Au même moment, les représentations de la Commission dans chaque État membre sont en train de mettre en place des mandataires du Semestre européen afin de faciliter la communication et l’engagement entre Bruxelles et les capitales européennes.

Tweet du Groupe PPE : @JunckerEU #SemestreEuropéen – nous avons accéléré le processus, les recommandations individuelles seront présentées en février. Les États membres ont assez de temps

Dans une résolution sur l’emploi et les aspects sociaux du semestre européen, rédigé par Sergio Gutiérrez Prieto (S&D), pour la commission de l’emploi et des affaires sociales, les eurodéputés ont également appelé à plus de flexibilités dans la concrétisation des réformes pour les États membres dans une situation financière délicate, afin d’assurer que les mesures de stabilité sont compatibles avec la croissance, la création d’emploi et l’État providence.

Réactions

« Le semestre européen est un moyen d'obliger les États à adopter une série de mesures qui renforcent le modèle néolibéral », estime Miguel Viegas, rapporteur fictif du groupe GUE/GVN sur l'examen annuel de la croissance de 2015. « Comme nous nous y attendions, l'essence de l'examen annuel de la croissance pour 2015 ne diffère pas de cette des années précédentes, il continue de défendre l'austérité et les réformes structurelles, en particulier en ce qui concerne le marché du travail et la privatisation des services de santé et des entreprises publiques.
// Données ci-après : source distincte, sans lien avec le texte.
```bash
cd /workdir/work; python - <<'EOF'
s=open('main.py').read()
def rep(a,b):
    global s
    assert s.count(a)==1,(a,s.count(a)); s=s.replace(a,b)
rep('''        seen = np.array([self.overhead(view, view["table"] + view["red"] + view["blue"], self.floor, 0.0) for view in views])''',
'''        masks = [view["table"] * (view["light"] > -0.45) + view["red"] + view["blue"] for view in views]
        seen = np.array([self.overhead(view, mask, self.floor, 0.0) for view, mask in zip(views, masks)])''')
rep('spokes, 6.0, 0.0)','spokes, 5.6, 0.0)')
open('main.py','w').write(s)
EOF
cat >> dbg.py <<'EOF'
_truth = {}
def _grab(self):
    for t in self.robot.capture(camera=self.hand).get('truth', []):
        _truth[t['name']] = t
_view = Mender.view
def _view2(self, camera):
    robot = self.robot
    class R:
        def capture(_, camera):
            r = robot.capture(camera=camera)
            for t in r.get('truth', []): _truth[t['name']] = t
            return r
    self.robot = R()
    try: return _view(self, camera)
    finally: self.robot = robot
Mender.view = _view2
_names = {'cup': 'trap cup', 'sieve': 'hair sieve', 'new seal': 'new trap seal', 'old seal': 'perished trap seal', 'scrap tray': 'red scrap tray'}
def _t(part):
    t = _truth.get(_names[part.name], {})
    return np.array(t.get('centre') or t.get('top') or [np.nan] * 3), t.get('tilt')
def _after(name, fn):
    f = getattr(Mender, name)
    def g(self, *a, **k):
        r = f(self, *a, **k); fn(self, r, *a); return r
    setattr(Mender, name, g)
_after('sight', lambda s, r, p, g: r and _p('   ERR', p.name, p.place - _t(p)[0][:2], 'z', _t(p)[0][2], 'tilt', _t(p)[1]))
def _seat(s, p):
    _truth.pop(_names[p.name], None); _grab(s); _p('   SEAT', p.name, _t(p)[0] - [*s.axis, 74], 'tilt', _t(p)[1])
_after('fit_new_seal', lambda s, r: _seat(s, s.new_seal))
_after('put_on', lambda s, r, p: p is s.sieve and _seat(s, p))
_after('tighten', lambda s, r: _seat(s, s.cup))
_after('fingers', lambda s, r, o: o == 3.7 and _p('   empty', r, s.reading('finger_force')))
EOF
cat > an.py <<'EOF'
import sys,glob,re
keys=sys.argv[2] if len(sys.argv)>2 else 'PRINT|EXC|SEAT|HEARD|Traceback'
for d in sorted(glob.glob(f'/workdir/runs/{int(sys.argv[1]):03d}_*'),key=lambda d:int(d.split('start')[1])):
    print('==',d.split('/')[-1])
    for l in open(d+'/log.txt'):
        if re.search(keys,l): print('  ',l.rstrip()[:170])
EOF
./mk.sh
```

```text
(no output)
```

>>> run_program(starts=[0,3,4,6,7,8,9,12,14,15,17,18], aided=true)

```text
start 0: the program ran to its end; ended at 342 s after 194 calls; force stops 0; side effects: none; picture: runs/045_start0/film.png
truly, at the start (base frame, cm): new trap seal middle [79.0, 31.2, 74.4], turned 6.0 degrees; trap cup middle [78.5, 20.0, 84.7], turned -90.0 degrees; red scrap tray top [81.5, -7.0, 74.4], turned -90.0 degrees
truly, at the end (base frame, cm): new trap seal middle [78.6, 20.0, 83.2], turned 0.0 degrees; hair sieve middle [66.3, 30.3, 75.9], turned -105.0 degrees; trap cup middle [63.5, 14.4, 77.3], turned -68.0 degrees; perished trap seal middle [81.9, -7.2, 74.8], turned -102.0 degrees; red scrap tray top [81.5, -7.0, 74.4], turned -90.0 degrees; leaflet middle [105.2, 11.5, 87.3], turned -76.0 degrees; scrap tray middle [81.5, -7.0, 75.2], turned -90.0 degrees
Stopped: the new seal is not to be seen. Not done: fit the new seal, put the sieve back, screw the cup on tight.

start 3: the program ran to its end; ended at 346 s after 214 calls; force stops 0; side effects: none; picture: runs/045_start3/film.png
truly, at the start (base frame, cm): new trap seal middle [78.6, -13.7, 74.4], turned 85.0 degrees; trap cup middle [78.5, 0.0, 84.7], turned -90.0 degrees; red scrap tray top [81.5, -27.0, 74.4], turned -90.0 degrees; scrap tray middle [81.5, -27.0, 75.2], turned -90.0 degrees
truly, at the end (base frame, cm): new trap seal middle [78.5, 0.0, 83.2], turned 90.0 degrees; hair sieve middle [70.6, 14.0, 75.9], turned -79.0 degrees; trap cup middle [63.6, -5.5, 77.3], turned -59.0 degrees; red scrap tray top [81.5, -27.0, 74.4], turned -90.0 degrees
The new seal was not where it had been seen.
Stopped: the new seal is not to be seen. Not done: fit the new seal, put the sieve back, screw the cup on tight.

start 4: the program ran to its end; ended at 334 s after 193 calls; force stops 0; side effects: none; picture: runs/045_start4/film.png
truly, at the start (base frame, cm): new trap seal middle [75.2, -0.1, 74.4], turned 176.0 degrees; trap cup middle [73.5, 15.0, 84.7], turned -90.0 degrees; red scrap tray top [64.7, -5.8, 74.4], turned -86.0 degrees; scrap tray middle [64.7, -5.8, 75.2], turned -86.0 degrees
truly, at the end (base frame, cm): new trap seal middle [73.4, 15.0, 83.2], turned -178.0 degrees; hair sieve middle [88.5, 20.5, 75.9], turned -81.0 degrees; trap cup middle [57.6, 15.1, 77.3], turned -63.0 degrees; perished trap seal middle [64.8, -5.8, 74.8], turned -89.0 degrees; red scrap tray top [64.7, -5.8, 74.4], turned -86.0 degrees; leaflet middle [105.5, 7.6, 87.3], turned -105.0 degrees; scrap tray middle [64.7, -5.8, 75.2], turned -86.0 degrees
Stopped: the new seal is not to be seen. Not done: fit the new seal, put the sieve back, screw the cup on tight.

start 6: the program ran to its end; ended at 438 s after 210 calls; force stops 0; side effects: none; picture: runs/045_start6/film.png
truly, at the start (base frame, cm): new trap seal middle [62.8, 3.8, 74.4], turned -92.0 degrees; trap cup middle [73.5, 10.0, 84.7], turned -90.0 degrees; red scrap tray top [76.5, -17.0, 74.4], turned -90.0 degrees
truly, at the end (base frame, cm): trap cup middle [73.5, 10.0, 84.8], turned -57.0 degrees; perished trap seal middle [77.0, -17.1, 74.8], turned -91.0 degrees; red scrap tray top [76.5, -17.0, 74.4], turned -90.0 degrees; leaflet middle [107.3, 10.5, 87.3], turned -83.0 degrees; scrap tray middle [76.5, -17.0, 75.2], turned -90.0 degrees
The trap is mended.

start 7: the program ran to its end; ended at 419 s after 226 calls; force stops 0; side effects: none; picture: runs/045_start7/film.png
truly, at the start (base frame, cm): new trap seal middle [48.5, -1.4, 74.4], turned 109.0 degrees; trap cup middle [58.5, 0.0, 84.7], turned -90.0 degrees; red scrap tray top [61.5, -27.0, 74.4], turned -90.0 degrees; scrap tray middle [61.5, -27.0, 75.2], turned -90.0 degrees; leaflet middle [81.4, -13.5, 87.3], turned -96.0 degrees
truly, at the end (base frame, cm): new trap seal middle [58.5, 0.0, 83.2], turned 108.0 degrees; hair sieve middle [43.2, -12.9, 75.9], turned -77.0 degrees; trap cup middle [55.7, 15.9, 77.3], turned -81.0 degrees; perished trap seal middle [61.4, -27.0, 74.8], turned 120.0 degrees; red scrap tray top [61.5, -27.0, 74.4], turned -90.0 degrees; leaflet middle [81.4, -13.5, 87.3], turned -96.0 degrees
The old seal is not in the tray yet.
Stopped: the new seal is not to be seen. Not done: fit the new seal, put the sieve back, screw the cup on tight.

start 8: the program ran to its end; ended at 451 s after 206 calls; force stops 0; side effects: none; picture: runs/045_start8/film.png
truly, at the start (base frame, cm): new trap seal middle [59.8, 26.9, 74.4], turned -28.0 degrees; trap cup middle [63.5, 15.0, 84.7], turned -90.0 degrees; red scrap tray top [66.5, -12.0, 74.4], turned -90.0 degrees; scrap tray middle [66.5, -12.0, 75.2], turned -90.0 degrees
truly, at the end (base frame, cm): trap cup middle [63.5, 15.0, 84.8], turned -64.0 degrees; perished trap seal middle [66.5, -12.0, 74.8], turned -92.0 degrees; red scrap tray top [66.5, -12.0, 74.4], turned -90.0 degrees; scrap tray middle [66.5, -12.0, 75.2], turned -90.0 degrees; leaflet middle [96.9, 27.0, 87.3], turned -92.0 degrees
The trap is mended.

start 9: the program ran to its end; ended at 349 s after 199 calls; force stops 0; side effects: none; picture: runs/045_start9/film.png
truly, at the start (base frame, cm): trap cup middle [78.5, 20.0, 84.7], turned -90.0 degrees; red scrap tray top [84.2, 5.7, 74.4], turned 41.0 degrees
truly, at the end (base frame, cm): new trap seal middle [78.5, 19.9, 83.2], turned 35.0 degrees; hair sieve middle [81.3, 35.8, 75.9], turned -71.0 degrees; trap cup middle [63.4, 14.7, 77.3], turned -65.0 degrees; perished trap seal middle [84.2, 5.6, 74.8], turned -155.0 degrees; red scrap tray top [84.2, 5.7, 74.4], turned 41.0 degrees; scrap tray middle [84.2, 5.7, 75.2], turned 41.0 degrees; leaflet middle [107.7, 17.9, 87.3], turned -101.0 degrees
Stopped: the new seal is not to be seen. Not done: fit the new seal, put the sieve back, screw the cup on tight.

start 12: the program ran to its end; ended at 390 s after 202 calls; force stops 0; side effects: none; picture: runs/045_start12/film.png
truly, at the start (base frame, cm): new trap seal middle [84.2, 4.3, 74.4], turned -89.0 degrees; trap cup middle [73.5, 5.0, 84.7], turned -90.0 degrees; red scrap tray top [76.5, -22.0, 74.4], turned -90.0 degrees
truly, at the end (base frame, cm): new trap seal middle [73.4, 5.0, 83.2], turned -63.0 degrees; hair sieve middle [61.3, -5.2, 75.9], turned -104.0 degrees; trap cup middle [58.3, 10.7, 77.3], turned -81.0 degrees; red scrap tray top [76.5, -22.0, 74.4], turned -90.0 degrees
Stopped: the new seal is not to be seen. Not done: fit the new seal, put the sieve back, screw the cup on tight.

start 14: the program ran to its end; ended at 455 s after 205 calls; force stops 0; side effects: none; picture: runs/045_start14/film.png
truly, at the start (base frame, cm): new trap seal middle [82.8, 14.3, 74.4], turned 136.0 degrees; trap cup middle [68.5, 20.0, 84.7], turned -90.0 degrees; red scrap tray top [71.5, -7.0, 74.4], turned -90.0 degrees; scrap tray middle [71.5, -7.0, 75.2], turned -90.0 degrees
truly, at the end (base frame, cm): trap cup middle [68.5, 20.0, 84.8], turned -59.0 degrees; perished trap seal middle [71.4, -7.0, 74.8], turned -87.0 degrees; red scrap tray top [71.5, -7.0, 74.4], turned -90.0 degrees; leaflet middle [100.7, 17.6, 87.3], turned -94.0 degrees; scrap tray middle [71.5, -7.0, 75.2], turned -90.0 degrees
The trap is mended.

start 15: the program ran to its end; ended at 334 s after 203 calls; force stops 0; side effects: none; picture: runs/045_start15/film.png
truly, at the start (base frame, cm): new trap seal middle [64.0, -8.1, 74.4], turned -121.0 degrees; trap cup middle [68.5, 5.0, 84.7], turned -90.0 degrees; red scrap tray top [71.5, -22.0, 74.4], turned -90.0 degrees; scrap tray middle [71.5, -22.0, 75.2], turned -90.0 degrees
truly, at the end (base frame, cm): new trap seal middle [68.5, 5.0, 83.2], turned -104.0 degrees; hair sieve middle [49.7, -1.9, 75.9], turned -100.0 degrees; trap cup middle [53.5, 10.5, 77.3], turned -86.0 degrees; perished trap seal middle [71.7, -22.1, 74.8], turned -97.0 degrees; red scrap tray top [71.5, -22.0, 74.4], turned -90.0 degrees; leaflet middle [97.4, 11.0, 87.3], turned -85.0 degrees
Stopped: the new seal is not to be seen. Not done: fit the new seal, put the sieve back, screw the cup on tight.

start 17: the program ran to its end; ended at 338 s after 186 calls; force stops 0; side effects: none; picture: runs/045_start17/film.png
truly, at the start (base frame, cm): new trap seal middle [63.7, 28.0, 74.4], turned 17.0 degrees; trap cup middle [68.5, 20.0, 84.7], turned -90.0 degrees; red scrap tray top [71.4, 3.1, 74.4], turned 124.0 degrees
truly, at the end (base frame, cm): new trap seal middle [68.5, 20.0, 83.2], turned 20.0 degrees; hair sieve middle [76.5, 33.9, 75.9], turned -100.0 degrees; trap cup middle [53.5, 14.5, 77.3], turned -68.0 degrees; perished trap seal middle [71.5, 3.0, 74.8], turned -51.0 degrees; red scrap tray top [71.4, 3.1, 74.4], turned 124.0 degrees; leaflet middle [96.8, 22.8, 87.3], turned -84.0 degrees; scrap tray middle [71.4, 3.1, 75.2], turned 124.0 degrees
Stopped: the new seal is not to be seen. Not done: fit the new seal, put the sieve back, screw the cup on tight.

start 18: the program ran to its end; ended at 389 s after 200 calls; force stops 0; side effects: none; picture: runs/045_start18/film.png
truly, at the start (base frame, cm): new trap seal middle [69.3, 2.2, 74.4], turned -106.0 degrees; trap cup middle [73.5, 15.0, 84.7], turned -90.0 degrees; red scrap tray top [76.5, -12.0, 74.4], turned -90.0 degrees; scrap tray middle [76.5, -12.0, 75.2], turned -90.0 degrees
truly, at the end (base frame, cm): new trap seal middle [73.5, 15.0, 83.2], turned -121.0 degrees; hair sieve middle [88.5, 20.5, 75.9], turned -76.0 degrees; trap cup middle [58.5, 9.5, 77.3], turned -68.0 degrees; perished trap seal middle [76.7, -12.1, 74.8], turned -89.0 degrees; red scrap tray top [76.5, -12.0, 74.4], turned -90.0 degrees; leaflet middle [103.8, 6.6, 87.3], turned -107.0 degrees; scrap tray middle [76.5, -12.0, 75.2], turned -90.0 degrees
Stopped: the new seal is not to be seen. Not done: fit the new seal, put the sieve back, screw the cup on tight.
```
C'est tout à fait inacceptable parce que cela empêche les pays d'intervenir par des politiques de redistribution afin d'aider les citoyens dans le besoin et d'éviter une diminution de la consommation. Ce rapport ne remet absolument pas en question l'approche générale actuelle des décisions politiques économiques.

Selon l'eurodéputée GUE/GVN Marisa Matias, « le semestre européen est le pire exemple d'intégration négative qui existe au niveau européen ». « La Commission européenne confisque encore plus de pouvoirs des États membres en leur envoyant des recommandations des réformes structurelles. Les indicateurs sur lesquels sont basées les recommandations sont l'un des aspects particulièrement problématiques du semestre européen : il n'y a pas d'indicateur social. Non seulement le semestre européen prive les États membres de certains pouvoirs de décision, mais il impose aussi des sanctions s’ils ne remplissent pas les critères », critique l'eurodéputée.

Contexte

Tous les États membres sont engagés à concrétiser les objectifs « Europe 2020 » de réforme économique et les ont traduits en mesures nationales concrètes. Ces mesures ne pourront cependant avoir l'effet désiré en termes de croissance que si les efforts nationaux sont coordonnés et concentrés.

La Commission européenne a donc mis en place un cycle annuel de coordination des politiques économiques dénommé le semestre européen.

Chaque année, la Commission réalise une analyse détaillée des projets de budget et des programmes de réformes économiques et structurelles des États membres de l'Union européenne et leur adresse des recommandations pour les 12 à 18 mois suivants. Le semestre européen commence quand la Commission adopte son examen annuel de la croissance, généralement à la fin de l'année.